The Political Divide Behind the Deregulation Drive
The deal exposes widening fractures in Europe’s climate and sustainability agenda. Civil society groups, Green lawmakers and some businesses argued that weakening reporting obligations undermines protections for communities affected by environmental degradation and reduces visibility into companies’ climate risks. Critics also noted that the negotiations unfolded during a year of worsening extreme weather across Europe, intensifying concerns about preparedness.
Morten Bødskov, Denmark’s minister for industry, business and financial affairs, defended the shift, saying: “For years, European businesses have faced wave after wave of red tape. This has slowed green investments and weakened our competitiveness. Now we are taking a big and important step in the right direction. With clear and simple rules, companies can focus on their core business, so we achieve better value for money in the green transition, create European jobs and strengthen companies’ ability to grow and invest.”

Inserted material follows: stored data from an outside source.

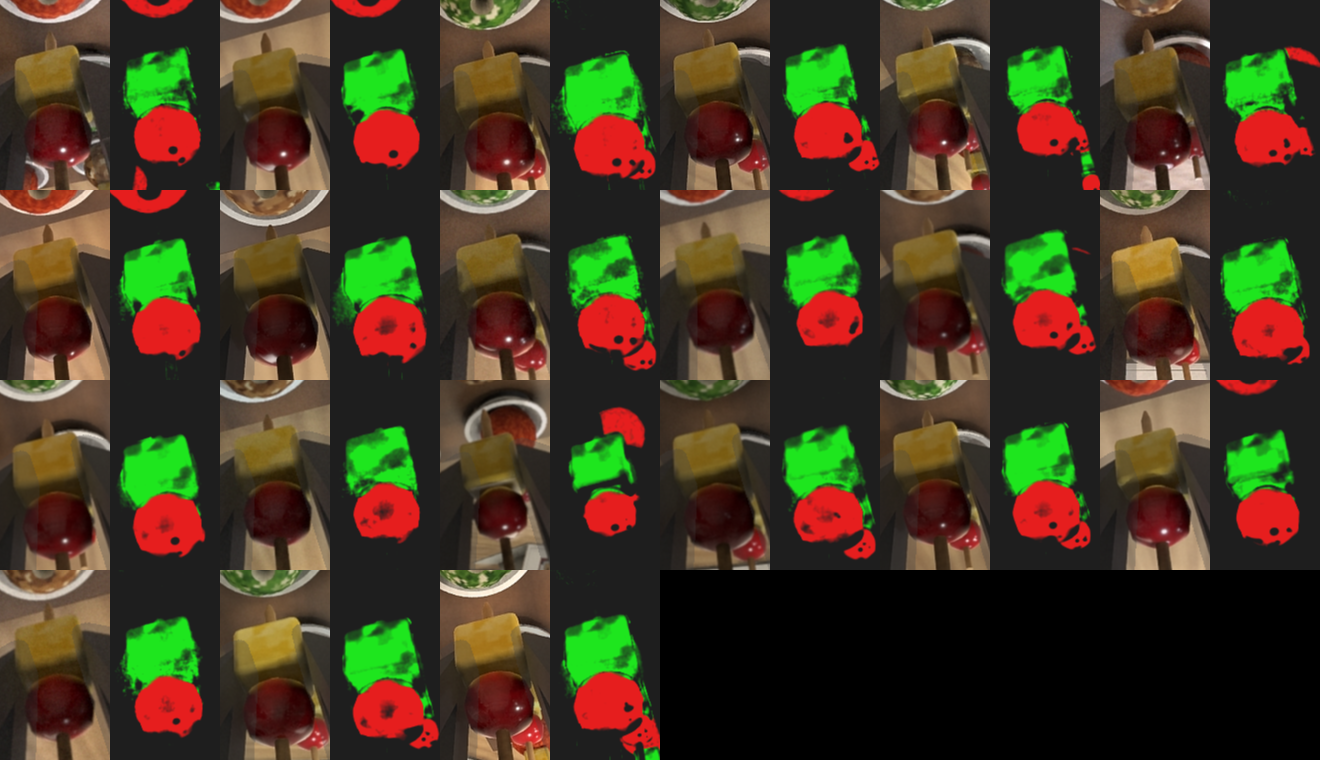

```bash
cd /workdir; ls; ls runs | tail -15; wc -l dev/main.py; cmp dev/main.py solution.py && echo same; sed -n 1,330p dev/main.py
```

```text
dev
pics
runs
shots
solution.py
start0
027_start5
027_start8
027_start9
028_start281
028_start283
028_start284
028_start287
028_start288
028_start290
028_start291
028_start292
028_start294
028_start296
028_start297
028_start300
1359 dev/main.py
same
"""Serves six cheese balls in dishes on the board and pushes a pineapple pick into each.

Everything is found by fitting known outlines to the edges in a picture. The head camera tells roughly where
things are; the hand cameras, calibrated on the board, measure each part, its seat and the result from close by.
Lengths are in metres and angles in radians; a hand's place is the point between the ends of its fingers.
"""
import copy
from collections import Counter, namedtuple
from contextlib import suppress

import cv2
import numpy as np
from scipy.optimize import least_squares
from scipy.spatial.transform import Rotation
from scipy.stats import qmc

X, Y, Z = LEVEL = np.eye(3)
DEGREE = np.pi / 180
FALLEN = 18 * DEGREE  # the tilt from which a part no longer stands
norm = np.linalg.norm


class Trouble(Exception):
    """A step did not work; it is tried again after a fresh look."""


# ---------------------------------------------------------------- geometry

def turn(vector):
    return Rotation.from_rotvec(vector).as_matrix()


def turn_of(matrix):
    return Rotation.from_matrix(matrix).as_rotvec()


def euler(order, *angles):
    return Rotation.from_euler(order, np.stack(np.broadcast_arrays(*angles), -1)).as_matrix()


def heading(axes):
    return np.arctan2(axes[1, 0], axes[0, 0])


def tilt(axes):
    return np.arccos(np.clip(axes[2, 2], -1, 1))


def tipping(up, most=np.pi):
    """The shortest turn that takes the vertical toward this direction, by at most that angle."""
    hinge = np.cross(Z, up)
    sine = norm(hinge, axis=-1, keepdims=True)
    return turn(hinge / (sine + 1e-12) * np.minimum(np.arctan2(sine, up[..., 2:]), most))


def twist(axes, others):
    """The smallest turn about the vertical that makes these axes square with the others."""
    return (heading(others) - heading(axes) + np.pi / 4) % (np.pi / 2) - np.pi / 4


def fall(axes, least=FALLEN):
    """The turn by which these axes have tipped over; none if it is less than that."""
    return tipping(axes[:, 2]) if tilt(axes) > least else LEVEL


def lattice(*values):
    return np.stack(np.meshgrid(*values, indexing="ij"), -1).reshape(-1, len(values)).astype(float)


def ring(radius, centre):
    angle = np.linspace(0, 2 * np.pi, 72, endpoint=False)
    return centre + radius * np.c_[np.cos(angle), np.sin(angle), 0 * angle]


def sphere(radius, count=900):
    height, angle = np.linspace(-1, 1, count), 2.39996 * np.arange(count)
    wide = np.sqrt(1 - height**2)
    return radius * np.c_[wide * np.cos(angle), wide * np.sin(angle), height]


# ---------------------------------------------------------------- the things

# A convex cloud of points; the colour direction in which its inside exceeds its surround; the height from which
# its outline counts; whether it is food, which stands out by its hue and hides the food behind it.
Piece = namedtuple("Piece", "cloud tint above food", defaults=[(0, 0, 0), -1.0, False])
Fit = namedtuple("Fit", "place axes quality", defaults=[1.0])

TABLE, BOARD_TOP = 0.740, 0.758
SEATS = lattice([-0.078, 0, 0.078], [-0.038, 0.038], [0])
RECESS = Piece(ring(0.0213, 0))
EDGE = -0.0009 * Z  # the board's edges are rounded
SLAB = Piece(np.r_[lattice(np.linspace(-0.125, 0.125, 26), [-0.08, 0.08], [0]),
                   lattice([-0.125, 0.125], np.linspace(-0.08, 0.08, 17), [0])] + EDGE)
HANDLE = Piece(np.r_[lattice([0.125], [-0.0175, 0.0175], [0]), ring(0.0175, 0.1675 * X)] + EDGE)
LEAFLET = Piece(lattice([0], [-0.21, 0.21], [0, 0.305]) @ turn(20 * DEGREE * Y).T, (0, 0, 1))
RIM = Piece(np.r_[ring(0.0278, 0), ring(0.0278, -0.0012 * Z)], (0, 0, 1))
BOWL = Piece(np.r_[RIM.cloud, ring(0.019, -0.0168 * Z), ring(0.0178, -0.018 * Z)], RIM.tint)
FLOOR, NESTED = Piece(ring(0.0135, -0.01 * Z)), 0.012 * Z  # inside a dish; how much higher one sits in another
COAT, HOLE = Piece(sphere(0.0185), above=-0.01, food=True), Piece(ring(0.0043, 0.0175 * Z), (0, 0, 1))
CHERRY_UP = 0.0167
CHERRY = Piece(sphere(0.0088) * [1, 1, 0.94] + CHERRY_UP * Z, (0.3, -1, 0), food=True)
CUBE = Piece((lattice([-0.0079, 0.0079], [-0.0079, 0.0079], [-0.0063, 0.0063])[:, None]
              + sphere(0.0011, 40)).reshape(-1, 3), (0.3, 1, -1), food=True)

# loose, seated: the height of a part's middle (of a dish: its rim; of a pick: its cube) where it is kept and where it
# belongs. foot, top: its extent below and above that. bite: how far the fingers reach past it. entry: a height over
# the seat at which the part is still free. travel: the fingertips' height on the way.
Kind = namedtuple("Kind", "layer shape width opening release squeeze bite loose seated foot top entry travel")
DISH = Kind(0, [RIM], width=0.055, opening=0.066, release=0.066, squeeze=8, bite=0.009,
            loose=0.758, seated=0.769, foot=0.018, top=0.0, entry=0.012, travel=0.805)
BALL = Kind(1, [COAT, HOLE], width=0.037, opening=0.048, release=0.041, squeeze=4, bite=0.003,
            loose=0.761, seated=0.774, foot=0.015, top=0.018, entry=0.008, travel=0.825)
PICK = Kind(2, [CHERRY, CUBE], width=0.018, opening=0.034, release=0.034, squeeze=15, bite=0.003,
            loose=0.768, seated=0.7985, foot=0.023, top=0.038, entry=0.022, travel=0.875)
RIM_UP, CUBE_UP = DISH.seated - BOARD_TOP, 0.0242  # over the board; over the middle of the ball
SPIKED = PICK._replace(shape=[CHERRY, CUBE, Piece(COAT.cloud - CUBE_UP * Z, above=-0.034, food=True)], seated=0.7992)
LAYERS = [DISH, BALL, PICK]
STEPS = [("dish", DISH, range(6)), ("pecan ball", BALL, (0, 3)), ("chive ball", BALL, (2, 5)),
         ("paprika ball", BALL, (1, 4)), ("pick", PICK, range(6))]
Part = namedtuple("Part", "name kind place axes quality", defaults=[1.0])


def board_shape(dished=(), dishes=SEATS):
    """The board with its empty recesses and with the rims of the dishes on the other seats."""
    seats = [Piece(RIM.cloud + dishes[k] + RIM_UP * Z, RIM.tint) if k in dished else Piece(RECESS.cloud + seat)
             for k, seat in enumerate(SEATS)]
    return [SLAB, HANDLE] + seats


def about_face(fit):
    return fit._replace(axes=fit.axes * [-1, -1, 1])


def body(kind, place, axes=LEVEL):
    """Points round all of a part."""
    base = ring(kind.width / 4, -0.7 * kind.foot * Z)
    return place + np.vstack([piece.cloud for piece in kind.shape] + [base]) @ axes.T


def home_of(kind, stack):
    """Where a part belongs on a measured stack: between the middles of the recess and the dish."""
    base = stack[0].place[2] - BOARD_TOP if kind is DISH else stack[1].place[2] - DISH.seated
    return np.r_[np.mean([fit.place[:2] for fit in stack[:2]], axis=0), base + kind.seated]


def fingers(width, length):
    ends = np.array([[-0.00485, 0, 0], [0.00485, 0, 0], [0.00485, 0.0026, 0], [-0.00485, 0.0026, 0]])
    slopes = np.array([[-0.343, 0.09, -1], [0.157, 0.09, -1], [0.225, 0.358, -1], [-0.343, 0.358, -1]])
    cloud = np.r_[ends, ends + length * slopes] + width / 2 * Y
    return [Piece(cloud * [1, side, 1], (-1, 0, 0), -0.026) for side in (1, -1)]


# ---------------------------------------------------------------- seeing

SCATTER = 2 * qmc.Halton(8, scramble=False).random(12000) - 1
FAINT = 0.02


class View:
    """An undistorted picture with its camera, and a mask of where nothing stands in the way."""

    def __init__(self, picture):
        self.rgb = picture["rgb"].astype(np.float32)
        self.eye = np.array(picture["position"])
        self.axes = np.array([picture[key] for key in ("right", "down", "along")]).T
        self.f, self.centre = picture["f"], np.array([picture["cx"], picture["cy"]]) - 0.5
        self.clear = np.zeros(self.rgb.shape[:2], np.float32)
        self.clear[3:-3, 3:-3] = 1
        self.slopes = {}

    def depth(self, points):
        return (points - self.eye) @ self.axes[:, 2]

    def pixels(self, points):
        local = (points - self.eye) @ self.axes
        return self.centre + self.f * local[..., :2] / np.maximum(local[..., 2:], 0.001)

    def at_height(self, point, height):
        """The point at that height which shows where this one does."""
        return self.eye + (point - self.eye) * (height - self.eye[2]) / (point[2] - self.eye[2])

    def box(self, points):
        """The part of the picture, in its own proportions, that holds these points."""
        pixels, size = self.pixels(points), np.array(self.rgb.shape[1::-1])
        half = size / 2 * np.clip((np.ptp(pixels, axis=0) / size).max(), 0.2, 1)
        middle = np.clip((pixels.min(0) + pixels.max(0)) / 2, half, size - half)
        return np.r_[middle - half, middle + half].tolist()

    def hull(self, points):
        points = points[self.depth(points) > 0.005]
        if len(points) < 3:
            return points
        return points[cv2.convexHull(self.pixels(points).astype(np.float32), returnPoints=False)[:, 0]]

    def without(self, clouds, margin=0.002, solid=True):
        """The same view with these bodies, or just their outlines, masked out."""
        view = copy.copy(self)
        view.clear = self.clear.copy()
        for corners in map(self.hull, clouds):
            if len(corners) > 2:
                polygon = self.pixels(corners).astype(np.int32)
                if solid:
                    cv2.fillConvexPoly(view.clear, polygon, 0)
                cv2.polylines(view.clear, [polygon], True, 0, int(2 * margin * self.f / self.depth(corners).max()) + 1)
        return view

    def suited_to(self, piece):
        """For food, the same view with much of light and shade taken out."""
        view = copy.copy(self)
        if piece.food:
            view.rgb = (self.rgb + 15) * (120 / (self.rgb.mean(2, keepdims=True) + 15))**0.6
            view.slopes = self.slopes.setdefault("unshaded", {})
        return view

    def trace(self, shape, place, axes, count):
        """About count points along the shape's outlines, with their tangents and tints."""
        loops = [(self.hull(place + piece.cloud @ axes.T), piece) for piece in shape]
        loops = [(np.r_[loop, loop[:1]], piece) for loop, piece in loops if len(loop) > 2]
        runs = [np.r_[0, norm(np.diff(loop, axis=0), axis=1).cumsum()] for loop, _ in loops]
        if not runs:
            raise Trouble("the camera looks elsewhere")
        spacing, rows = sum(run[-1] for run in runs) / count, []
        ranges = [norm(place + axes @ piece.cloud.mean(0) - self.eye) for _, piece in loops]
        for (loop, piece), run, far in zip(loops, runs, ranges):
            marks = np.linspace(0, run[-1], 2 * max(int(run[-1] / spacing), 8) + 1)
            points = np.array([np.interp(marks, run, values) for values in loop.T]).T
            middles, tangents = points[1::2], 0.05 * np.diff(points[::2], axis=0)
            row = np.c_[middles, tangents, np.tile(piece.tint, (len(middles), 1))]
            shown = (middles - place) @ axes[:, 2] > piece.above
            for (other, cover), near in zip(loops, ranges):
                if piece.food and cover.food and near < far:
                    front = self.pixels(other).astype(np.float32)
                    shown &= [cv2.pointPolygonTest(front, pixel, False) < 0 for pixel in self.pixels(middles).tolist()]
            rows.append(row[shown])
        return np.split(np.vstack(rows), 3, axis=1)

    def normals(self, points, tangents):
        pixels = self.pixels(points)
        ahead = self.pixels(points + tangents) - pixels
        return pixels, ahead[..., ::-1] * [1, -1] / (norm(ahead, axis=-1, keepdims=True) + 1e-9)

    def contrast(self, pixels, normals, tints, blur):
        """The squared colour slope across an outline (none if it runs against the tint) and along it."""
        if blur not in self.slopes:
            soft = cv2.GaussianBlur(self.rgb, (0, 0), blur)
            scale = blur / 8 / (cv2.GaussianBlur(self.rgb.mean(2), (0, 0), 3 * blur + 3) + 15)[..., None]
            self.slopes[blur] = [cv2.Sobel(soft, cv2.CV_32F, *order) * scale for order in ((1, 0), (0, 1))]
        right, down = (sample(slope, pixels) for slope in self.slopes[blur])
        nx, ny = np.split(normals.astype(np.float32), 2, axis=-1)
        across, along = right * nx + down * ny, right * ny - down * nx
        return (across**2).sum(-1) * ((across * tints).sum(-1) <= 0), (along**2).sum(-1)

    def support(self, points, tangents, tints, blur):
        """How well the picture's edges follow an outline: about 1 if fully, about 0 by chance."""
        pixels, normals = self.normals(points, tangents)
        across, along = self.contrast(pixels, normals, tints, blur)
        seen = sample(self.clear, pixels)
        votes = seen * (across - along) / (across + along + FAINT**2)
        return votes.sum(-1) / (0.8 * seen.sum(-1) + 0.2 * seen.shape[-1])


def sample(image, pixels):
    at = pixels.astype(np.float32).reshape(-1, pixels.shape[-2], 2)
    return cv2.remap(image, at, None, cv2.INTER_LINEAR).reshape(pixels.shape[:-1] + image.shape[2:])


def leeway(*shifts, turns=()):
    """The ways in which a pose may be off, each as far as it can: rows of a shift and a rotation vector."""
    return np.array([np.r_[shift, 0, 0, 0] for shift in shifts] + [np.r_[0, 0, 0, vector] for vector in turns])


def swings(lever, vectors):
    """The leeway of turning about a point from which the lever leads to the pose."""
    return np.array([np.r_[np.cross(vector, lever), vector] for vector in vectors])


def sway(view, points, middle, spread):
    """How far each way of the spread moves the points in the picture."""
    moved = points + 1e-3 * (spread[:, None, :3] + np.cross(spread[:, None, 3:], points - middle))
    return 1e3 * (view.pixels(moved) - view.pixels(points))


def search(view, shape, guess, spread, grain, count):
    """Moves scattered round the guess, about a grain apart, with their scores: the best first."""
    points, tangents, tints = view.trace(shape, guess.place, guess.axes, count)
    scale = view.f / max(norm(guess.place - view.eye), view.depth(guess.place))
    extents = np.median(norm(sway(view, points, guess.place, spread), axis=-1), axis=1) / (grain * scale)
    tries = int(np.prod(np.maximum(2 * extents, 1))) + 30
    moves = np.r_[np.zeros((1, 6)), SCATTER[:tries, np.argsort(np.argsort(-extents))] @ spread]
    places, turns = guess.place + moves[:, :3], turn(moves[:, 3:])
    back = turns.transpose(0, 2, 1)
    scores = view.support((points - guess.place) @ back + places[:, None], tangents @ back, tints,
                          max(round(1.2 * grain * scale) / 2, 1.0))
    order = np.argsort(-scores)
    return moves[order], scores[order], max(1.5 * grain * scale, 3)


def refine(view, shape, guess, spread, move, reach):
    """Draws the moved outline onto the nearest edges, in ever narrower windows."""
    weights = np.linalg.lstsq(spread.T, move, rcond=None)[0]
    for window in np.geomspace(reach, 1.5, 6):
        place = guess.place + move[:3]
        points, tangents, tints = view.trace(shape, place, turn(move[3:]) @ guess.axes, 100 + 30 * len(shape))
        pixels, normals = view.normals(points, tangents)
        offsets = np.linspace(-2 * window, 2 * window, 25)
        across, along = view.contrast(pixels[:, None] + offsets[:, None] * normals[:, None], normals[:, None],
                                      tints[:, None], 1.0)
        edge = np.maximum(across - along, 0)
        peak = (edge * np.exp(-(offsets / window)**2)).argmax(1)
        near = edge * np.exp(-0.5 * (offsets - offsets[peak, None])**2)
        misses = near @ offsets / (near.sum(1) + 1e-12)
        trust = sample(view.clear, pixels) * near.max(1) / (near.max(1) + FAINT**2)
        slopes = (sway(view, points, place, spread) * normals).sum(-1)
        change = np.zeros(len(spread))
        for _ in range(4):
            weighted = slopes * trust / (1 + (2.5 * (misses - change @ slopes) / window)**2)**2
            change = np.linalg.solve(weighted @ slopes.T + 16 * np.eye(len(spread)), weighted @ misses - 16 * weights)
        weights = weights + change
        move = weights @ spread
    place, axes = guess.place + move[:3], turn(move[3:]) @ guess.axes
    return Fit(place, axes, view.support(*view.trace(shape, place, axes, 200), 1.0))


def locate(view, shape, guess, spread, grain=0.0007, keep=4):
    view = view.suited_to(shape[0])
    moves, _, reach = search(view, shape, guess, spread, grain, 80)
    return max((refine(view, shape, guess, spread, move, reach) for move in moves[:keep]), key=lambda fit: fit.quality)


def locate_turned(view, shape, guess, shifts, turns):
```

A Regulatory Retreat With Global Implications
Beyond Europe, the recalibration could influence global ESG reporting norms. The EU’s disclosure rules had been moving the world’s largest corporations toward more standardized sustainability reporting; scaling them back may shift momentum toward other frameworks, such as the ISSB standards, or increase reliance on voluntary reporting.
The new agreement also affects governance across global supply chains. Without EU-wide liability provisions, enforcement falls to national authorities, raising the likelihood of uneven implementation and potential regulatory fragmentation across the bloc. Review clauses, however, leave open the possibility that future political cycles may revisit and potentially expand the rules.
What Comes Next as Parliament Prepares Its Vote
A final vote is scheduled for December 16, offering Parliament a last opportunity to reject the deal if lawmakers judge it too far removed from their earlier positions. While supporters describe the agreement as a necessary reset for Europe’s economic competitiveness, opponents warn that it risks undermining long-term resilience at a moment when climate impacts, biodiversity loss and supply chain disruptions are accelerating.
If adopted, the omnibus package will serve as the blueprint for a series of upcoming simplification bills covering areas such as data protection, finance, chemical use, agriculture and defense — signaling the start of a broader deregulatory phase in EU policymaking.